Если у Вас есть любящий и любимый человек, пусть он ревнует Вас, как Отелло.

В этом письме я Вас целовать не буду — Вы не заслужили моей ласки.

С совершенным почтением, милостивая государыня.

И. Дунаевский.

26/V—48 г.

(...) Ну что ж, начну с фактов, а потом попытаюсь объяснить их. Во-первых, сегодня исполняется два месяца моему младшему сыну Сергею, во-вторых, я бесконечно рада, что опасность для меня миновала и дело не дошло до операции, в-третьих, передо мной лежат два письма: отца моего ребенка и Ваше, и я отвечаю Вам первому.

(...) Подумайте только, два года тому назад я была веселой и беззаботной, как птица! На Перекопе, где началась моя производственная работа, я сразу же попала в компанию молодежи, милых и интеллигентных людей. (...) Были счастливы и резвились, как дети. И вот случилось так, что из Симферополя к нам приехал монтажник для установки стационарного киноаппарата в нашем клубе. (...) Сама не знаю как, против моего желания, начался молниеносный роман. Как будто дурманом меня опоил. (...) Но главное — это дети. Он сумел их так расположить к себе, что они в нем души не чаяли, как и моя мама (первое время). Я поверила, что он будет для них настоящим отцом, лучшим, чем их родной отец. И несмотря на то, что я никогда не могла ответить утвердительно на его вопрос — люблю ли я его хоть немного,— несмотря на то, что многое в нем было противоположно моим представлениям о мужском идеале и вызывало во мне какое-то органическое отвращение, я поверила и удивилась его необыкновенной любви. (...) Что он был когда-то женат и имеет ребенка, я знала давно от него, но он вдруг сознался, что до самого последнего момента жил вместе с женой, с которой решил, правда, расстаться, так как она была неверна ему, но которую все-таки бросил только тогда, когда полюбил меня. После этого признания, когда он плакал у моих ног, все сомнение, недоверие и отвращение к нему всколыхнулось во мне с новой силой. И я стала так обращаться с ним, разрешать себе такие поступки, что мне теперь стыдно о них вспомнить. (...) Он терял мое уважение и в то же время поражал силой своего чувства, какой-то собачьей преданностью. Из Перекопа, где не было подходящей для него работы, он по моему совету переехал в Саки, откуда непрерывно звал меня к себе. Я же в это время серьезно подумывала о том, чтобы навсегда разорвать с ним всякие отношения. Но дети уже научились звать его отцом и очень любили его, это и решило мои сомнения.
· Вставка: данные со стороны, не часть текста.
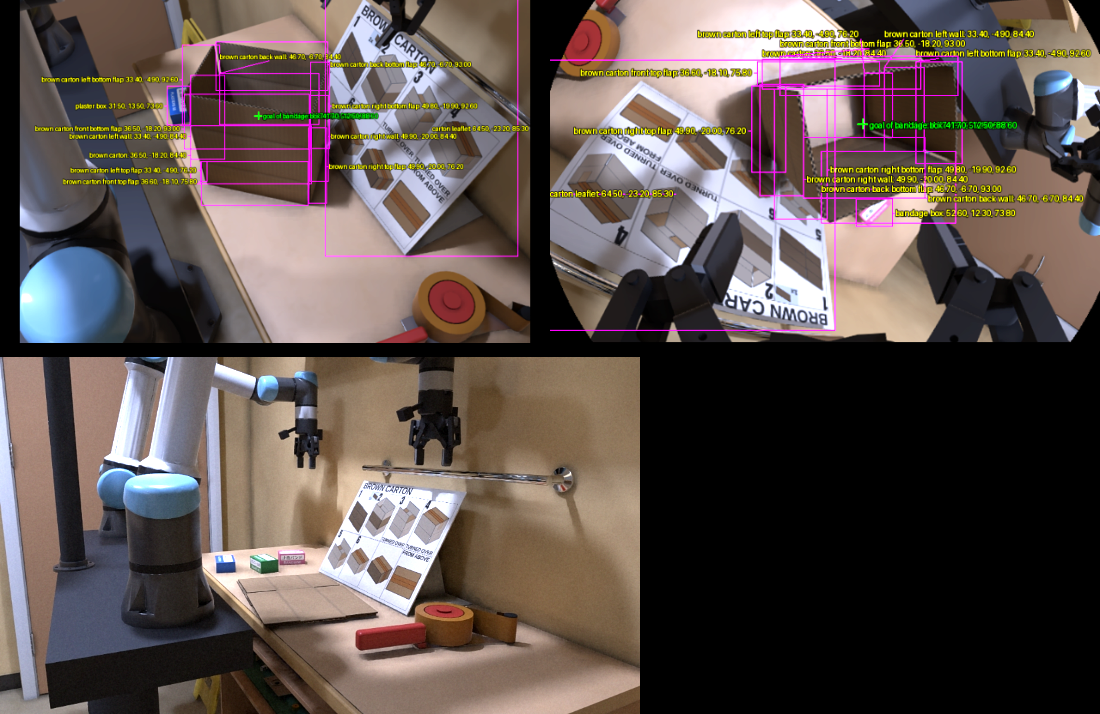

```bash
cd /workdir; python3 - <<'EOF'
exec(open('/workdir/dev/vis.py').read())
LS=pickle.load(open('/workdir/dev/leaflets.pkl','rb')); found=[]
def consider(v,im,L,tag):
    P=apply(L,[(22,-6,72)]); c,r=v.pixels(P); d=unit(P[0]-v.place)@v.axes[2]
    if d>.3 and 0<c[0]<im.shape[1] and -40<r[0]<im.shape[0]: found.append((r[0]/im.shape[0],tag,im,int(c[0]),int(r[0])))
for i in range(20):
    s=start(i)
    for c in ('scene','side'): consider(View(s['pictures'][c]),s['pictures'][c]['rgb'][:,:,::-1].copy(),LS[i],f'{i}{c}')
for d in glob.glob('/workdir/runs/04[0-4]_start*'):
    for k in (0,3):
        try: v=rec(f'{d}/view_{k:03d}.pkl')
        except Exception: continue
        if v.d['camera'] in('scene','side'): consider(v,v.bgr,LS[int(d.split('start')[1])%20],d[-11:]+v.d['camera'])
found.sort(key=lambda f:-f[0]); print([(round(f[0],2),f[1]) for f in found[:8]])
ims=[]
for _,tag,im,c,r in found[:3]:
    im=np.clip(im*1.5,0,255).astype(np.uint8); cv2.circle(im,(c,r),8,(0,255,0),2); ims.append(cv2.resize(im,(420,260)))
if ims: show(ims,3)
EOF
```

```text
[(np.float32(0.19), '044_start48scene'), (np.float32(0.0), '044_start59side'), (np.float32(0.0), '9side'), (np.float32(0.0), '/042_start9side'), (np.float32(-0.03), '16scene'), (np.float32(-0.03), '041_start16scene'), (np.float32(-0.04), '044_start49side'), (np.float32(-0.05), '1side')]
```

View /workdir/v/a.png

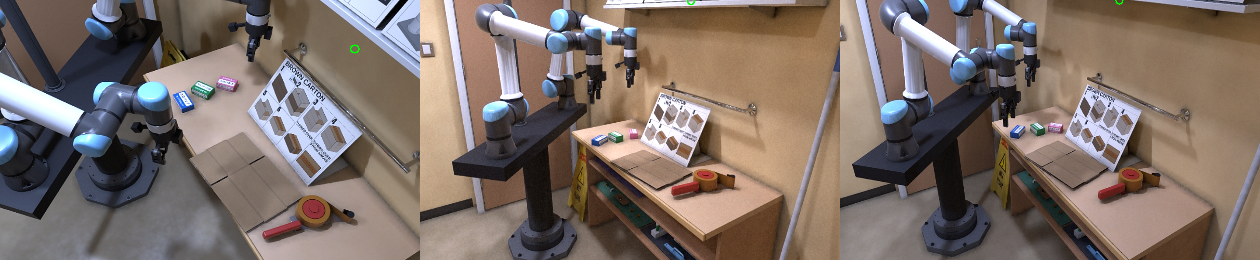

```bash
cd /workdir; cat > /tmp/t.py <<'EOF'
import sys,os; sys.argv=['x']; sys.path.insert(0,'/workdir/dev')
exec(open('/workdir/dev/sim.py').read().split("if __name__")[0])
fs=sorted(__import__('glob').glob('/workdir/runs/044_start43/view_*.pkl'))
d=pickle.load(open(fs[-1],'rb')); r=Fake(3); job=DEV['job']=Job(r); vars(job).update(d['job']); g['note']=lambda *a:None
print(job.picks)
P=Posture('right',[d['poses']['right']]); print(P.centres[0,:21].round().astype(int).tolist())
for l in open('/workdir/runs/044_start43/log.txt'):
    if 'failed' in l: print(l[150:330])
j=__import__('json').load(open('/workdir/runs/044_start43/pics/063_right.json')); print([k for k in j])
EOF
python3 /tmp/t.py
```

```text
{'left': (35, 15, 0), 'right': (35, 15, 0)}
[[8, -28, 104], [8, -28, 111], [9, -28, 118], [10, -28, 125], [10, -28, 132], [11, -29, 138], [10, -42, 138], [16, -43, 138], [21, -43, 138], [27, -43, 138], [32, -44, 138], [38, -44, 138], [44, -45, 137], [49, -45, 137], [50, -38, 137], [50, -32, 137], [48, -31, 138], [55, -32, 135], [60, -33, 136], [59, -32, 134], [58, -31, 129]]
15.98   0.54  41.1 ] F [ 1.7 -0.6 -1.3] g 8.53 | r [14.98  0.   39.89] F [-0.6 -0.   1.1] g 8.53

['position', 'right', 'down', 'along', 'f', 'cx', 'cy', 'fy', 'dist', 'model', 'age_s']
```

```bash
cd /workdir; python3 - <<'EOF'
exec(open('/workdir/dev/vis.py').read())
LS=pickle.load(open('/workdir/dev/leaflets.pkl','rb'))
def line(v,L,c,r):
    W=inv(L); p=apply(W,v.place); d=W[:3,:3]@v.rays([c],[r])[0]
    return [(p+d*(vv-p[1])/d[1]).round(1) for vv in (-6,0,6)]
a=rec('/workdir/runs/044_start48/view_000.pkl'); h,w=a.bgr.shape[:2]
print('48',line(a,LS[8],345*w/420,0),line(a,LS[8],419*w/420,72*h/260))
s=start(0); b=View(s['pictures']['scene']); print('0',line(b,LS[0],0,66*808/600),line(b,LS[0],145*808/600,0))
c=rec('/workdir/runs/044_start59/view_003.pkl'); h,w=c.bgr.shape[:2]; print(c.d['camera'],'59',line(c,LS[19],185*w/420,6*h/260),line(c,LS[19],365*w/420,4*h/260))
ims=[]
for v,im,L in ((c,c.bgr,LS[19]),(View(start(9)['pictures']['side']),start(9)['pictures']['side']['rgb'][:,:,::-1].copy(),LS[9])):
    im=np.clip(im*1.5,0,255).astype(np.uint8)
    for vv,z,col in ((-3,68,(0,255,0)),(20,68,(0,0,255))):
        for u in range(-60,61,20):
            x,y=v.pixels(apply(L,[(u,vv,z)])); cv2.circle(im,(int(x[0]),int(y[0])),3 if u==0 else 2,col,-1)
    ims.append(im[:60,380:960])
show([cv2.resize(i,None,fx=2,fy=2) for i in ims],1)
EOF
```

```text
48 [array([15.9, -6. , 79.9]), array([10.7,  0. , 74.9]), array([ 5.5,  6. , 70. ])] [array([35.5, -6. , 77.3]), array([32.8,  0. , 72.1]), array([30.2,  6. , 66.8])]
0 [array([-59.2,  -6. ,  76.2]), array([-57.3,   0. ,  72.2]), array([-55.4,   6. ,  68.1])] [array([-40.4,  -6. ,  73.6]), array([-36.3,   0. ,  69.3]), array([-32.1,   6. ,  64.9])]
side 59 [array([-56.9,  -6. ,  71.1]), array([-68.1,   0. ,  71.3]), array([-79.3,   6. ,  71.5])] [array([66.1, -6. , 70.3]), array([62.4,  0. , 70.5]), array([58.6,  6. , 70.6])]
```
В Саках началась та же история. (...) Эта жизнь продолжалась года полтора, пока я невольно не оскорбила его так ужасно, что он сделался больным от ревности. (...) Как он ревновал к Вашим письмам! И однажды даже унизился до того, что спросил, от кого я получаю письма, так действующие на меня (я помню, что когда я читала одно из Ваших писем, он в это время смотрел на меня, и я почувствовала на своих щеках проступивший румянец).